Lasertechnologie oder Plasmatechnologie

07.07.21, 11:27

Laser oder Plasma – ist die Wahl einfach?

Die Hersteller von Plasmaschneidemaschinen äußern sich ausführlich zum Vergleich der Technologien und überzeugen von der Überlegenheit ihrer eigenen Lösungen gegenüber anderen auf dem Markt erhältlichen Produkten. Aus Marketing-Sicht ist dies nur natürlich. Es lohnt sich jedoch, darüber nachzudenken, ob der Hersteller einer bestimmten technologischen Lösung glaubwürdig auf andere auf dem Markt verfügbare Lösungen eingehen kann und vor allem, ob er über ausreichendes Wissen verfügt, um überhaupt Vergleiche anstellen zu können.

Jede Technologie ist für ein anderes Produktionsprofil ausgelegt. Am besten wissen dies die Hersteller von Schneidemaschinen, die alle verfügbaren Technologien sowie kombinierte Technologien in ihrem Angebot haben. Die Aufgabe kompetenter Vertriebsmitarbeiter besteht darin, den Kunden die für ihn vorteilhaftesten Lösungen zu empfehlen.
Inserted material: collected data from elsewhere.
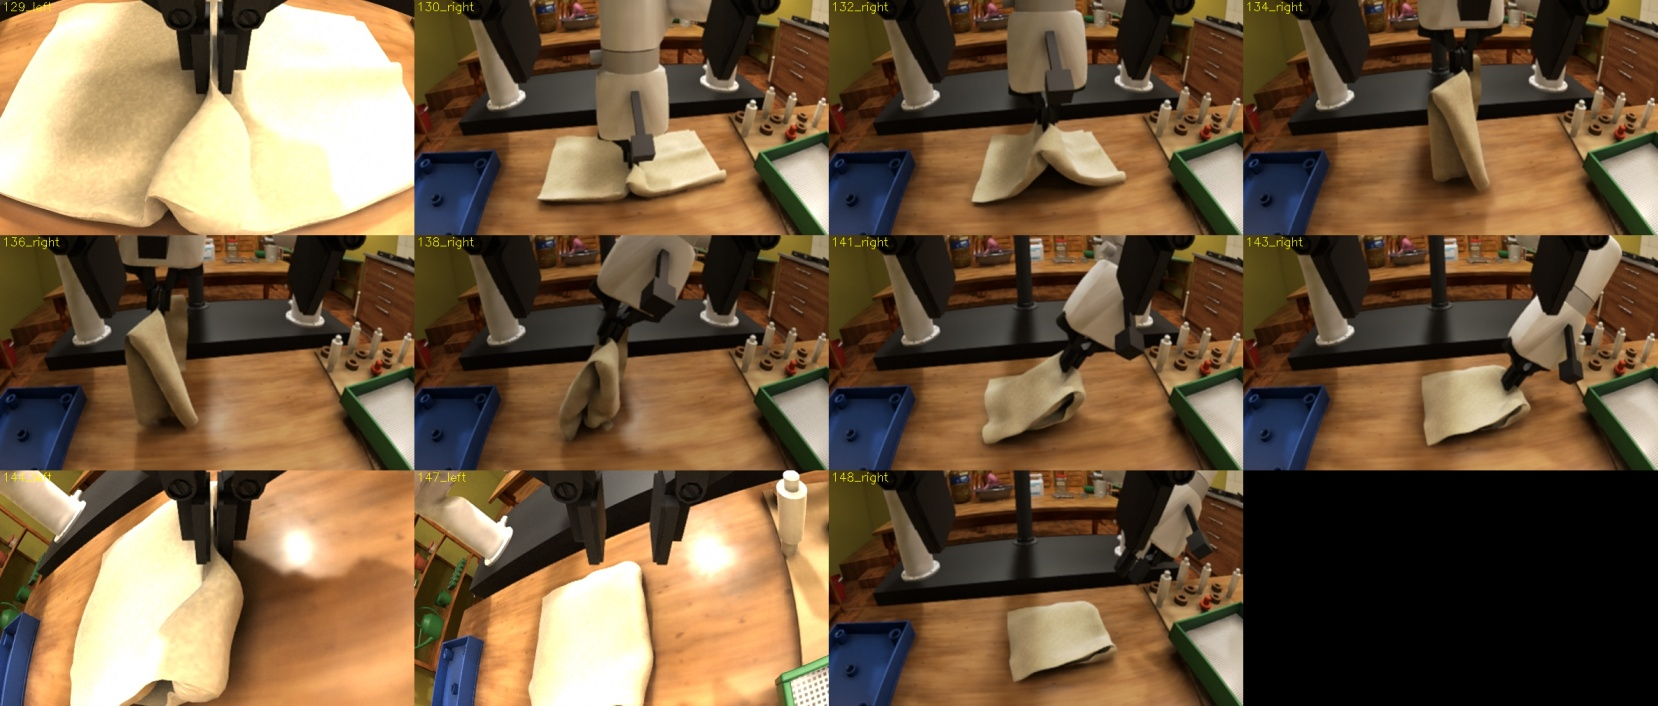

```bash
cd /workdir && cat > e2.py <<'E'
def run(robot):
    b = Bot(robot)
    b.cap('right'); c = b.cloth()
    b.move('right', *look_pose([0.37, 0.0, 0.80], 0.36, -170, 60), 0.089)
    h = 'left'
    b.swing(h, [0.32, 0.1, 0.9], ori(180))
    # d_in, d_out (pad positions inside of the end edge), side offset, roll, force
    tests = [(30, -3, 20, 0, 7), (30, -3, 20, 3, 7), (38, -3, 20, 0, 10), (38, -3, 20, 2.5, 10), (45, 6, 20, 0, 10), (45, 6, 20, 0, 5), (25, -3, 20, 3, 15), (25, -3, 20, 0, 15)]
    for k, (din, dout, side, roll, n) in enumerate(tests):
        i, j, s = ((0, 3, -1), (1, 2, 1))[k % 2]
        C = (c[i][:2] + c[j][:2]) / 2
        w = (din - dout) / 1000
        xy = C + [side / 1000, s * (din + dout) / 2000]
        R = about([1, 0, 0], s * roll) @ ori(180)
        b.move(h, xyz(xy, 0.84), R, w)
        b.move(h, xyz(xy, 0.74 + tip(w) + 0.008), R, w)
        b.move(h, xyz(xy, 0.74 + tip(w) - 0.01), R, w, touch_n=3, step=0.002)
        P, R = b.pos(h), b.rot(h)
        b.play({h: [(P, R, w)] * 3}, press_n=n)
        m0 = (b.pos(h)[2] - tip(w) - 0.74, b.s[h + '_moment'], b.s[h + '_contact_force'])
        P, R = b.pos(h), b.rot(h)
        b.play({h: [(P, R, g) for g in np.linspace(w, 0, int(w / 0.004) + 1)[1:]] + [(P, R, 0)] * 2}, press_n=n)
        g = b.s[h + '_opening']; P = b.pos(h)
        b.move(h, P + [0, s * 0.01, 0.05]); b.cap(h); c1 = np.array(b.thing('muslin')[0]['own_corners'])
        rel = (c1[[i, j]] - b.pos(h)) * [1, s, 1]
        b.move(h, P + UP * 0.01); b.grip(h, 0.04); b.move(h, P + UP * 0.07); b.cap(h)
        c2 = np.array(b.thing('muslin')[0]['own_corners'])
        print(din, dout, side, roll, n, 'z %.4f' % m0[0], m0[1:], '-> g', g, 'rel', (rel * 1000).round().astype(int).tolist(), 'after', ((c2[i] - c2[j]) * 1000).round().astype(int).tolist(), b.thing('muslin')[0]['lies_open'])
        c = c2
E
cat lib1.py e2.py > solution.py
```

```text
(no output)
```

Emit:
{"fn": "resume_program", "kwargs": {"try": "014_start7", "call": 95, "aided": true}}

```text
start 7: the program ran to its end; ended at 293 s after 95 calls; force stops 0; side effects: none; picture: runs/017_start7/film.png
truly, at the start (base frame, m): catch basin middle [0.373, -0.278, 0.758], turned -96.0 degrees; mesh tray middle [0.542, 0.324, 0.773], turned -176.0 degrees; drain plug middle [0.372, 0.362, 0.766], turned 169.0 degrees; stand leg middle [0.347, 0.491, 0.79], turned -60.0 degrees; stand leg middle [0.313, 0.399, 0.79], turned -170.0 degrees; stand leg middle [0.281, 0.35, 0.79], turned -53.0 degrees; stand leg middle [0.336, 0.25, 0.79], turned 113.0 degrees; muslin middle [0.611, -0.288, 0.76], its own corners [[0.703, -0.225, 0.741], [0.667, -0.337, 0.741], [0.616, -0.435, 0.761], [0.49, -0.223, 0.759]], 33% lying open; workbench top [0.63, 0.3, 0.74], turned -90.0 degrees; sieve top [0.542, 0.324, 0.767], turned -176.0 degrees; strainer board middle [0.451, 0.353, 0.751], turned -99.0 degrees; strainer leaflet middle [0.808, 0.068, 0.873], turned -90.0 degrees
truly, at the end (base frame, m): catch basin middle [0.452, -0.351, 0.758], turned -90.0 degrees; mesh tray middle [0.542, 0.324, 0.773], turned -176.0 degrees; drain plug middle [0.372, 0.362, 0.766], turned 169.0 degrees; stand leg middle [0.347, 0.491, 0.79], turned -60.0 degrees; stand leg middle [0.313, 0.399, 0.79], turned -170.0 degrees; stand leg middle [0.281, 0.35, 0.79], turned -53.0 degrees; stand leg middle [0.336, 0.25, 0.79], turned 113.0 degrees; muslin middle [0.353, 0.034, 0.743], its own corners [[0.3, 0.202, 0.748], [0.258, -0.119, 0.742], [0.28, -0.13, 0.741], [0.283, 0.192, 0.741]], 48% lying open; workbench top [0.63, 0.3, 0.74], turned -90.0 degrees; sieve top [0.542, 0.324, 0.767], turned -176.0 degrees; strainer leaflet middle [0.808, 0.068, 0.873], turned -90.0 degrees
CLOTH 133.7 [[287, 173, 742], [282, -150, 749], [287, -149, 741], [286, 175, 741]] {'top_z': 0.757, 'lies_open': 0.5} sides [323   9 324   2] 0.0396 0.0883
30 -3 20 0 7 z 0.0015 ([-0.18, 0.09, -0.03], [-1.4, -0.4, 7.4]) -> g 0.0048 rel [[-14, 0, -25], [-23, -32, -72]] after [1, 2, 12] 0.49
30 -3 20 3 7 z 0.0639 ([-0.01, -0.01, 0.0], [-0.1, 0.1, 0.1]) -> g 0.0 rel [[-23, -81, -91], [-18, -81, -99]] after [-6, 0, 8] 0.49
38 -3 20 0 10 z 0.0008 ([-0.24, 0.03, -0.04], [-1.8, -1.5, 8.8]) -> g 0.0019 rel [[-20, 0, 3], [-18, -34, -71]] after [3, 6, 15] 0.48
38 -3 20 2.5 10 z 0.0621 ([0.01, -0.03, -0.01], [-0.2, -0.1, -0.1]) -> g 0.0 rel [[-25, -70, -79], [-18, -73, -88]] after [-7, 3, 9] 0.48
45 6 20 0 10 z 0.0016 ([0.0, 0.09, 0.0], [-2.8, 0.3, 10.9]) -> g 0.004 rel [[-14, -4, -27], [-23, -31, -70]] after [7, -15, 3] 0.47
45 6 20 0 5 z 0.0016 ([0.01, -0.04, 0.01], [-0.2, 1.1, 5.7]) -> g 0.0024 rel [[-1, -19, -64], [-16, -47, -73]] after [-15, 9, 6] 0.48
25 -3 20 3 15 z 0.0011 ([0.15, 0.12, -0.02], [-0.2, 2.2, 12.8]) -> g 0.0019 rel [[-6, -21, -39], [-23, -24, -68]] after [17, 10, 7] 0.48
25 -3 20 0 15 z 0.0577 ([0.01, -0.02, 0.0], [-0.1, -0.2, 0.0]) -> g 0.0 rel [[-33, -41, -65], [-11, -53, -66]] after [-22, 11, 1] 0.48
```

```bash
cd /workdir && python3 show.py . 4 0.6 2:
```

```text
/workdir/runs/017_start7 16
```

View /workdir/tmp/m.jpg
Merkmale der Lasertechnologie

Laserschneiden ist die modernste Methode der thermischen Materialtrennung. Es ist sehr präzise und schnell. Im Vergleich zum Plasmaschneiden ist es vielseitiger. Es ermöglicht nämlich die Bearbeitung verschiedener Stahlsorten sowie von Nichteisenmetalllegierungen. Sein Anwendungsbereich hängt von der verwendeten Laserquelle ab. Auch Holz, Leder und ausgewählte Kunststoffe lassen sich damit erfolgreich schneiden. Die neueste Lösung, die auf der „Fiber“-Technologie basiert, erzeugt einen Strahl und leitet ihn über eine Glasfaser zum Schneidkopf, was die Anwendungsmöglichkeiten der Schneidmaschinen erweitert und die Betriebskosten erheblich senkt. Außerdem wird der Stromverbrauch deutlich reduziert. Laserschneidmaschine/a> (auch als Glasfaserlaser bezeichnet) zeichnen sich im Gegensatz zu älteren Technologien (z. B. mit CO₂- oder Scheibenlaser) sowohl durch eine Diodenquelle als auch durch eine faseroptische Führung des Laserstrahls aus. Die Wellenlänge des erzeugten Laserstrahls ist zehnmal kürzer als die eines CO2-Lasers, was eine höhere Energiedichte ermöglicht und das Schneiden von Materialien erlaubt, die stärker reflektieren und mit denen bisherige Technologien nicht zurechtkamen. Dank der physikalischen Unterschiede des Laserstrahls, nämlich der zehnmal kürzeren Wellenlänge und der deutlich höheren Energiedichte, können wir eine bis zu um ein Vielfaches höhere Schnittgeschwindigkeit erzielen. Die von der Firma Eckert eingesetzte Laserquelle von IPG weist einen Wirkungsgrad (Wall-plug efficiency) von über 30 Prozent auf, was zu einem im Vergleich zur CO2-Quelle dreimal geringeren Energieverbrauch führt.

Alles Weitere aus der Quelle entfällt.